La Commission Finances, économie, plan et promotion du secteur privé de l’Assemblée nationale a mené du 11 au 18 septembre des écoutes auprès des différents acteurs concernés par ce dispositif, départements ministériels, secteur privé, mais aussi représentants des consommateurs, avant de passer au vote de la loi portant création du Fonds. Elle a décidé, selon l’Honorable Mody Ndiaye, qui en est membre, de repousser de quelques semaines l’émission de son avis sur le projet de loi, « pour étudier la documentation qui lui est liée, pour avoir tous les paramètres en main ». Il s’agit notamment de la Stratégie spécifique de développement des régions du nord, entres autres. En attendant, du côté du secteur privé, on estime que la nouvelle taxe, qui devrait être de l’ordre de 0,5% du chiffre d’affaires de l’entreprise, est « une épine supplémentaire dans le pied des entrepreneurs, dans un contexte déjà difficile », explique l’un d’entre eux. « Nous avons entendu le secteur privé, qui nous a dit qu’il était d’accord avec ce texte et qu’il avait déjà donné son OK au gouvernement », poursuit le député, qui estime qu’après avoir terminé son examen « avec tous les paramètres », la Commission rendra public son avis. « Pour le moment, nous n’en sommes pas là », conclut le député.« Pour la contribution générale de solidarité, le Patronat malien a été consulté et il a donné son accord », explique au ministère de l’Économie une source proche du dossier. Confirmation donnée par le Secrétaire général du Conseil National du Patronat du Mali. « Nous avons discuté avec le gouvernement, qui au départ prévoyait 1%. C’est descendu à 0.5% et le bureau l’a adopté. Pour les industries du tabac, par exemple, la question reste sur la table, mais l’État estime qu’au Mali les taxes étant moins élevées qu’ailleurs dans la sous-région, on peut demander un effort. C’était 17 impôts et taxes au départ et nous avons négocié jusqu’à n’en avoir plus que 5 ou 6 », poursuit M. Tolo.

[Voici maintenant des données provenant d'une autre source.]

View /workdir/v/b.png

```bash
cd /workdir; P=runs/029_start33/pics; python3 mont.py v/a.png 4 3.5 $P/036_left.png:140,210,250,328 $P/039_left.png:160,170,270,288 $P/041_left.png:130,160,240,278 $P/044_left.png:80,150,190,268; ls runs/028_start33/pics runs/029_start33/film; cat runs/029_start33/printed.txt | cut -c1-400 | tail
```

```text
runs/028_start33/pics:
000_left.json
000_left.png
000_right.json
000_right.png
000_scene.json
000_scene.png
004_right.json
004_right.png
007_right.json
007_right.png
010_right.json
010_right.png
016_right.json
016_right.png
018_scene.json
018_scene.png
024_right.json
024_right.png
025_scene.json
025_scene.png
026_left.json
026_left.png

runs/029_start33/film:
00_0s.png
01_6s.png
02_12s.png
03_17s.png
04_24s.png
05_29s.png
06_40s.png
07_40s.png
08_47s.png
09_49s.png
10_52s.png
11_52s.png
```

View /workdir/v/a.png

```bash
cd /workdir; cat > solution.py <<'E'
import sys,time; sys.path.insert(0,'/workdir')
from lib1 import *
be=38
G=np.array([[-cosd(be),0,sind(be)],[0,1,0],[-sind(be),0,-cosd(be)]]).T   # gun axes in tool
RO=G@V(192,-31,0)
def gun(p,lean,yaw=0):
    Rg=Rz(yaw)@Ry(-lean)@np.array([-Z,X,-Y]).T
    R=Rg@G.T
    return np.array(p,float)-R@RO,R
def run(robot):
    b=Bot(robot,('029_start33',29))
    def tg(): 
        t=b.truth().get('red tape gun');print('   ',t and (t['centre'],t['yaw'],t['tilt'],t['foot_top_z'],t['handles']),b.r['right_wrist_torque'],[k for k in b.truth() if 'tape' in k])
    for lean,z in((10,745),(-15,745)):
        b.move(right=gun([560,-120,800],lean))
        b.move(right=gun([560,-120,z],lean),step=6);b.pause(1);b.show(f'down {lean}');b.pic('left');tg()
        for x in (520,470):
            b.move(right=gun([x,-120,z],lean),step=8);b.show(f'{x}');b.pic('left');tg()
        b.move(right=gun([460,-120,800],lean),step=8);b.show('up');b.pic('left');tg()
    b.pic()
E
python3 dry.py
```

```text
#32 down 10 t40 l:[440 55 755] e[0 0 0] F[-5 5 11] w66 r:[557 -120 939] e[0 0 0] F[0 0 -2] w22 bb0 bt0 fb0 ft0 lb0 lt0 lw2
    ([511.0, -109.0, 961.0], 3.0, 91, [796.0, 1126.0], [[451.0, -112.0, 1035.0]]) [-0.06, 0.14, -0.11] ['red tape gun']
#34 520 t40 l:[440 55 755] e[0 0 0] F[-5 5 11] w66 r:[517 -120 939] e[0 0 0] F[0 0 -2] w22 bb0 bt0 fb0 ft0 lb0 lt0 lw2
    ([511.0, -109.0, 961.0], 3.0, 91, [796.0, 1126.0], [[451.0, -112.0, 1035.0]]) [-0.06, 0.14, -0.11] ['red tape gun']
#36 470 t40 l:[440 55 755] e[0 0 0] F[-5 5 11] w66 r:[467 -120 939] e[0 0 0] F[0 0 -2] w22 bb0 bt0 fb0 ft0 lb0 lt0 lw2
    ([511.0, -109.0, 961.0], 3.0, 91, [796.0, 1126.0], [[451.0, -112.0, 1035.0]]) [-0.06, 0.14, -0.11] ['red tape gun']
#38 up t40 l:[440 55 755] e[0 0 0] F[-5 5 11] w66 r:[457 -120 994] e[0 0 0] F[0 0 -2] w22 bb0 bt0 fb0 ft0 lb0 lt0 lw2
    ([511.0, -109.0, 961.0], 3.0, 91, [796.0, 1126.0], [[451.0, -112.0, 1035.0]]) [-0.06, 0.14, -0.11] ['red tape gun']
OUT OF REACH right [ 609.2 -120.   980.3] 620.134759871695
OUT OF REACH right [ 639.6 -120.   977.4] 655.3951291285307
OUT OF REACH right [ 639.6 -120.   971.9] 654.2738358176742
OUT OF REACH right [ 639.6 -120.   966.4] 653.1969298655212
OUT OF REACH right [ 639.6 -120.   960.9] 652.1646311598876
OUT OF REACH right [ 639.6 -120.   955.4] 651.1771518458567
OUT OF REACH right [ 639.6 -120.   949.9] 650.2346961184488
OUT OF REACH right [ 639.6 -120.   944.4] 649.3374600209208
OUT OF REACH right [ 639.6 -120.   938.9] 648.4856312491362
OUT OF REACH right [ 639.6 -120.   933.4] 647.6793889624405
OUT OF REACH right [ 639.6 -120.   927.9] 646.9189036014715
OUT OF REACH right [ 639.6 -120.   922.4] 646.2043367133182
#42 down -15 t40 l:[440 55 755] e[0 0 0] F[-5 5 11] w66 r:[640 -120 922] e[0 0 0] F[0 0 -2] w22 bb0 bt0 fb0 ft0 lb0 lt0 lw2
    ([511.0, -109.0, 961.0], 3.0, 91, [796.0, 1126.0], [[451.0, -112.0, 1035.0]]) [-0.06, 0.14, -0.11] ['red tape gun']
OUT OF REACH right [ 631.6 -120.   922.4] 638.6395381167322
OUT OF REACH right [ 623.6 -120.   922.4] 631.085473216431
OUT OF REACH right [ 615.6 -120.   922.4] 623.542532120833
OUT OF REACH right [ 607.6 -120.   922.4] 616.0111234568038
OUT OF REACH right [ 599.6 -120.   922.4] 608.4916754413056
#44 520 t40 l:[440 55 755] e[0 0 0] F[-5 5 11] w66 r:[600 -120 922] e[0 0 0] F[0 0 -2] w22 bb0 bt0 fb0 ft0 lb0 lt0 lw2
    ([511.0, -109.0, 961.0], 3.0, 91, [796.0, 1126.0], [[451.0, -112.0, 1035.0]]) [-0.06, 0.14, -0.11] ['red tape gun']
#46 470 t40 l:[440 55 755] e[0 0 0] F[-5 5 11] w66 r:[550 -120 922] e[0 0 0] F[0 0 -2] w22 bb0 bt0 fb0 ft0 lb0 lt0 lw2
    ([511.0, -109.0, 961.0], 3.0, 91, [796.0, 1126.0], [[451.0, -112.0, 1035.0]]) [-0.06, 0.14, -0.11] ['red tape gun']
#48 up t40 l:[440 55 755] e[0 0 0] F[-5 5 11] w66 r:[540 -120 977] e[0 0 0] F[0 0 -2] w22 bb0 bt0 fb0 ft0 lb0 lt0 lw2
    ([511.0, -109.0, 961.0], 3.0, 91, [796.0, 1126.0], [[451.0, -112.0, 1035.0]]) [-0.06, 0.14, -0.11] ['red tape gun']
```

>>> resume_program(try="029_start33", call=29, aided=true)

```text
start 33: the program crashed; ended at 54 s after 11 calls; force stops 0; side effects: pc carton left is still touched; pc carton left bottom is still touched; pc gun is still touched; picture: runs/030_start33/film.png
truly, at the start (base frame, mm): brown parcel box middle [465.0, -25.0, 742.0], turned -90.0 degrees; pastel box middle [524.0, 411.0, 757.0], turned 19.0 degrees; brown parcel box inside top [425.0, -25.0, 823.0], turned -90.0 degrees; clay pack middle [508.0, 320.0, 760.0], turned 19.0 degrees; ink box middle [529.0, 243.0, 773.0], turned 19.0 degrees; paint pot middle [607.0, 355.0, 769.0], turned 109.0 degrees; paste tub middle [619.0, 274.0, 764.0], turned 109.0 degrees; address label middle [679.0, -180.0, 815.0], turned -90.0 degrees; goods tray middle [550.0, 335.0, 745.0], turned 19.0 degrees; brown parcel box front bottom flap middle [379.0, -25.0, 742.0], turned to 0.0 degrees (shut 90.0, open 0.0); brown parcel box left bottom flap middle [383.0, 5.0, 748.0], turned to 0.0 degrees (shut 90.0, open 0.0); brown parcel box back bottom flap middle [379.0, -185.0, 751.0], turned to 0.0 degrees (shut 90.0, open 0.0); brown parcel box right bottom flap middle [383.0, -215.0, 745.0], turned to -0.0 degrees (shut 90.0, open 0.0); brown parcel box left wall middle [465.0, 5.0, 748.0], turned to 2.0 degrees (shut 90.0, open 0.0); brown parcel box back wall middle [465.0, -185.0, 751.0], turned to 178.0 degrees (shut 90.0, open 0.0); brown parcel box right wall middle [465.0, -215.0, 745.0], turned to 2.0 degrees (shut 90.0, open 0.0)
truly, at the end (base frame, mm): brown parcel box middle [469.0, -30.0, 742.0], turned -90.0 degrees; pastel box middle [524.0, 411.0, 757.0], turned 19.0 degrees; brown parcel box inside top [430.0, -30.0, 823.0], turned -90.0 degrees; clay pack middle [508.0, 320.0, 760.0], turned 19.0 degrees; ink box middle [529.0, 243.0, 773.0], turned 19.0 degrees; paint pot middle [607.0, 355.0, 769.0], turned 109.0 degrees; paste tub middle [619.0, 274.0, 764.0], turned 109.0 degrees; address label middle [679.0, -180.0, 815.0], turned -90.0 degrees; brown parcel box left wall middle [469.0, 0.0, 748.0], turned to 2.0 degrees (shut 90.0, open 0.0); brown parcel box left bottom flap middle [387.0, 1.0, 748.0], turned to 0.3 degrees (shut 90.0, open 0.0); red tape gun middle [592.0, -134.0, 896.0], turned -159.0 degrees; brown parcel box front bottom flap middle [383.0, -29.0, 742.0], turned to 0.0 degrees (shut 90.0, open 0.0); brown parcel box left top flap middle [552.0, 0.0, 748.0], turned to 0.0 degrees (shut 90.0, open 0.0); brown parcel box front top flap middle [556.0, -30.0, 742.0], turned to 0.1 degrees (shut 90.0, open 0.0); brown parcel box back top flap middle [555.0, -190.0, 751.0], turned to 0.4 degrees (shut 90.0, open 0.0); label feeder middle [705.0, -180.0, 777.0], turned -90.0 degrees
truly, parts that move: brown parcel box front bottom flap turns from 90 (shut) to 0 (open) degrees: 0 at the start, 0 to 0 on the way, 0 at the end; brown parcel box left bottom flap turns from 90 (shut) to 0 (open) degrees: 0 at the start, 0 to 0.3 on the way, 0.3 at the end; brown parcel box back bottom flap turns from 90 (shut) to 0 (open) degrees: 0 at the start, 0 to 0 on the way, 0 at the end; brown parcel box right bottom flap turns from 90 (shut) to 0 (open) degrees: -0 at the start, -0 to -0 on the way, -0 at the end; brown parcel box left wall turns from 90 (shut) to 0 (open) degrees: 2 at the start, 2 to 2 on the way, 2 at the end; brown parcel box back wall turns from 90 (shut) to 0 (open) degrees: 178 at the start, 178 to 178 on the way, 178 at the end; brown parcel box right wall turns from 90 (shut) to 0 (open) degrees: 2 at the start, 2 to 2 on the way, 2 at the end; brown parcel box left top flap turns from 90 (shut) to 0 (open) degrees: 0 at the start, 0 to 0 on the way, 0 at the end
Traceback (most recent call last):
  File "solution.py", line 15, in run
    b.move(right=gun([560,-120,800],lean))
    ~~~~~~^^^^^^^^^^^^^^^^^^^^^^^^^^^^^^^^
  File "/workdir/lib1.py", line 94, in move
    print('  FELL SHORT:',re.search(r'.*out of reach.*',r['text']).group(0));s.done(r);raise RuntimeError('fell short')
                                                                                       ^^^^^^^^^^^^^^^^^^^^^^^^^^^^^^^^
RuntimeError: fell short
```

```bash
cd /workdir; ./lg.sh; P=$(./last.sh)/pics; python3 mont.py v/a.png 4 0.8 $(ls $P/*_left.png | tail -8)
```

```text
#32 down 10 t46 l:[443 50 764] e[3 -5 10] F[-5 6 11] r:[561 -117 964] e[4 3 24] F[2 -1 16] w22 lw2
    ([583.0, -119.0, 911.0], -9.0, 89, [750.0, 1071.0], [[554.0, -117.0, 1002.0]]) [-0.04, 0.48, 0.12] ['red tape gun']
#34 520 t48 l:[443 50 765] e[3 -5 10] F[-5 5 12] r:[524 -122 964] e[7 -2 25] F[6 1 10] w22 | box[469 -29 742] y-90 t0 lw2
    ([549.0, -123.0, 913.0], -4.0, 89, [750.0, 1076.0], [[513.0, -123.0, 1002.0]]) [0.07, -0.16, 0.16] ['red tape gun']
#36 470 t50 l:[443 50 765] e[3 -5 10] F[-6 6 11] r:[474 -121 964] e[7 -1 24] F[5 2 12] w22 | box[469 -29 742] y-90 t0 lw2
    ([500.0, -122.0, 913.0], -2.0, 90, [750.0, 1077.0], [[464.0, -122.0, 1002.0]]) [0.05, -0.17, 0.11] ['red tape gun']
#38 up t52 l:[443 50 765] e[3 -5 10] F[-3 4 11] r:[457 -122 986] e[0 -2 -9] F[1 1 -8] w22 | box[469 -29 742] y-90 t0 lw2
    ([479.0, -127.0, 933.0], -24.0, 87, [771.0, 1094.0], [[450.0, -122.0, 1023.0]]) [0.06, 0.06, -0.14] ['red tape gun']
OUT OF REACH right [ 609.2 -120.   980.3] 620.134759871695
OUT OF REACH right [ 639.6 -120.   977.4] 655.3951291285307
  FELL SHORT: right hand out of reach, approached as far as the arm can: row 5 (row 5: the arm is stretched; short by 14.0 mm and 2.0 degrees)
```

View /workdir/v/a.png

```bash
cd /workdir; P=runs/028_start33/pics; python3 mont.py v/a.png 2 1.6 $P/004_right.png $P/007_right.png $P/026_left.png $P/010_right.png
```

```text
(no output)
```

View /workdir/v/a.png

La taxe de 0,5% du chiffre d’affaires verra donc certainement le jour dans les semaines à venir. « Il paraitrait que cette taxe de 0,5% de notre CA sera déductible de nos impôts de fin d’année. Cela reviendrait à faire une avance de trésorerie, une sorte d’ADIT (Acompte sur divers impôts et taxes), comme par le passé » conclut le patron de l’OPI, qui estime « qu’État et secteur privé sont pour une fois une seule partie dans cet emprunt important. Le secteur privé devrait avoir un droit de regard sur l’usage de ce fonds ».